The novel has remained substantially unchanged. It is still a picture of common life idealized. It corresponds therefore to the narrative poem, just as the higher forms of Romance do to the epic. Its incidents must always be truthful to common life,

only more truthful as presenting it stripped of its commonplaces, and thus holding up its essential features more distinctly to our contemplation. The interest of the Romance, so far as it is genuine, turns upon the marvellous and the mysterious. Notwithstanding the changes it has undergone, the essential grounds of interest have been preserved.
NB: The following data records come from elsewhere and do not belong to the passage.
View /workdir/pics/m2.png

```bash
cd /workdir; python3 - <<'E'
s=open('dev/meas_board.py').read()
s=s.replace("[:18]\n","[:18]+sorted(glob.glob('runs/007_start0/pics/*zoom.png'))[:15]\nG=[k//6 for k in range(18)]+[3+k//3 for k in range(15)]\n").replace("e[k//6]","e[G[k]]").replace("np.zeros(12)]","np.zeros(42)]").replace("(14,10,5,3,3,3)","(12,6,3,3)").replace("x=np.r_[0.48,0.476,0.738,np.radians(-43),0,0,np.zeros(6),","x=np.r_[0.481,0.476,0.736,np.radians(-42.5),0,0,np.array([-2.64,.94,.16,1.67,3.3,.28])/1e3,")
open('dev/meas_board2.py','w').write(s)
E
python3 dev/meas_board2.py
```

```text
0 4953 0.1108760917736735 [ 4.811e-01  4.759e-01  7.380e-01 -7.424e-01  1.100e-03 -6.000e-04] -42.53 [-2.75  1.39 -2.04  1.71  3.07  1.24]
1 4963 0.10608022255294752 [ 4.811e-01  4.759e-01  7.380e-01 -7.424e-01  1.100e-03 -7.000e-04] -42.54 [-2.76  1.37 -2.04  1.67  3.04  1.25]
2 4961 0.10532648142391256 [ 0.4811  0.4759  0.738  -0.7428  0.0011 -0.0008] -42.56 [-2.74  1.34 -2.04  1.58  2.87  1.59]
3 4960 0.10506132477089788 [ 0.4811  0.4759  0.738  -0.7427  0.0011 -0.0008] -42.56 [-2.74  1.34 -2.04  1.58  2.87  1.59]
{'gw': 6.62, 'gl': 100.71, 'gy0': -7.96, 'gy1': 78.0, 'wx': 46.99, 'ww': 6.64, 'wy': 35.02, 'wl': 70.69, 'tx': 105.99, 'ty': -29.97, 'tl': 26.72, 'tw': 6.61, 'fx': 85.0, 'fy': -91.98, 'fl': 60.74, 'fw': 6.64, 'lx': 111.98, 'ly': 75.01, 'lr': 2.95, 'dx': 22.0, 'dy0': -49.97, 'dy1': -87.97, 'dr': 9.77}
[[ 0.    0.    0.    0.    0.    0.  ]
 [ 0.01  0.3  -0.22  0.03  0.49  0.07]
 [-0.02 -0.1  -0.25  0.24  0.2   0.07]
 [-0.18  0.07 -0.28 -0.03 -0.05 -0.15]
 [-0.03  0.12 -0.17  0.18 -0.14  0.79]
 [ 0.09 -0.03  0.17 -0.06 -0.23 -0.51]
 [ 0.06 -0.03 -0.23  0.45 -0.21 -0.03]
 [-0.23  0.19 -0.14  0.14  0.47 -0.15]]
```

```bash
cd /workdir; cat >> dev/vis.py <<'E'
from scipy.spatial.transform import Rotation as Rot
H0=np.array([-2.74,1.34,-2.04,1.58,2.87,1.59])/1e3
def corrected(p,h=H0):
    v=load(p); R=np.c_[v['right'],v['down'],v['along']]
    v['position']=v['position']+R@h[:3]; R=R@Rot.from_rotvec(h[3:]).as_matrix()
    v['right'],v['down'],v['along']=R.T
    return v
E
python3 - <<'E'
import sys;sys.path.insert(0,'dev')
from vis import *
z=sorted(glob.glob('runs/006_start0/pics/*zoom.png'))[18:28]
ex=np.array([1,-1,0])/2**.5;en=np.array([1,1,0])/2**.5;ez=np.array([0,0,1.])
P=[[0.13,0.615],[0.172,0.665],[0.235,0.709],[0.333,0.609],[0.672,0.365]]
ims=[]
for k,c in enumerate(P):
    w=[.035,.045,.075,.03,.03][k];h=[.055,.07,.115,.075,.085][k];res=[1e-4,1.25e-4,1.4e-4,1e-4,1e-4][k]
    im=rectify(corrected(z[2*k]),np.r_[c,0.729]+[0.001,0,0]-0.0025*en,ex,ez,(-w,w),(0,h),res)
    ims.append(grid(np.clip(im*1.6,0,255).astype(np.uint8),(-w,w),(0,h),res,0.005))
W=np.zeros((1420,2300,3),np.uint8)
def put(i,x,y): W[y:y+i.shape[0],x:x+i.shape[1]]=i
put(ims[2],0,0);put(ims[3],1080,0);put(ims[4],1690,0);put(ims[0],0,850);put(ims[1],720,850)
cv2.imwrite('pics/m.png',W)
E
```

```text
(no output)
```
In the old Romance the imagination furnished the idea of the characters and prescribed the general limits of their representation, but left the details almost wholly to fancy within those limits. So in Undine, Donatello, and Elsie Venner, the imagination first places us in a sort of fairy-land, makes us accept of certain impossible conditions, gratifies our love of the marvellous, our desire for freedom from the ordinary limitations of human life, and then leaves the fancy to develop the characters introduced under its supervision. This last form, as seen in Hawthorne and Holmes, is therefore rather a combination of the Romance

with the novel, than genuine Romance. It requires greater delicacy of treatment, it allows more of the niceties of art, but lacks in breadth and scope, in grandeur of character and incident, giving proof of skilful analysis, subtle speculation, but having little of the primitive freshness and large-hearted simplicity of the old Romance.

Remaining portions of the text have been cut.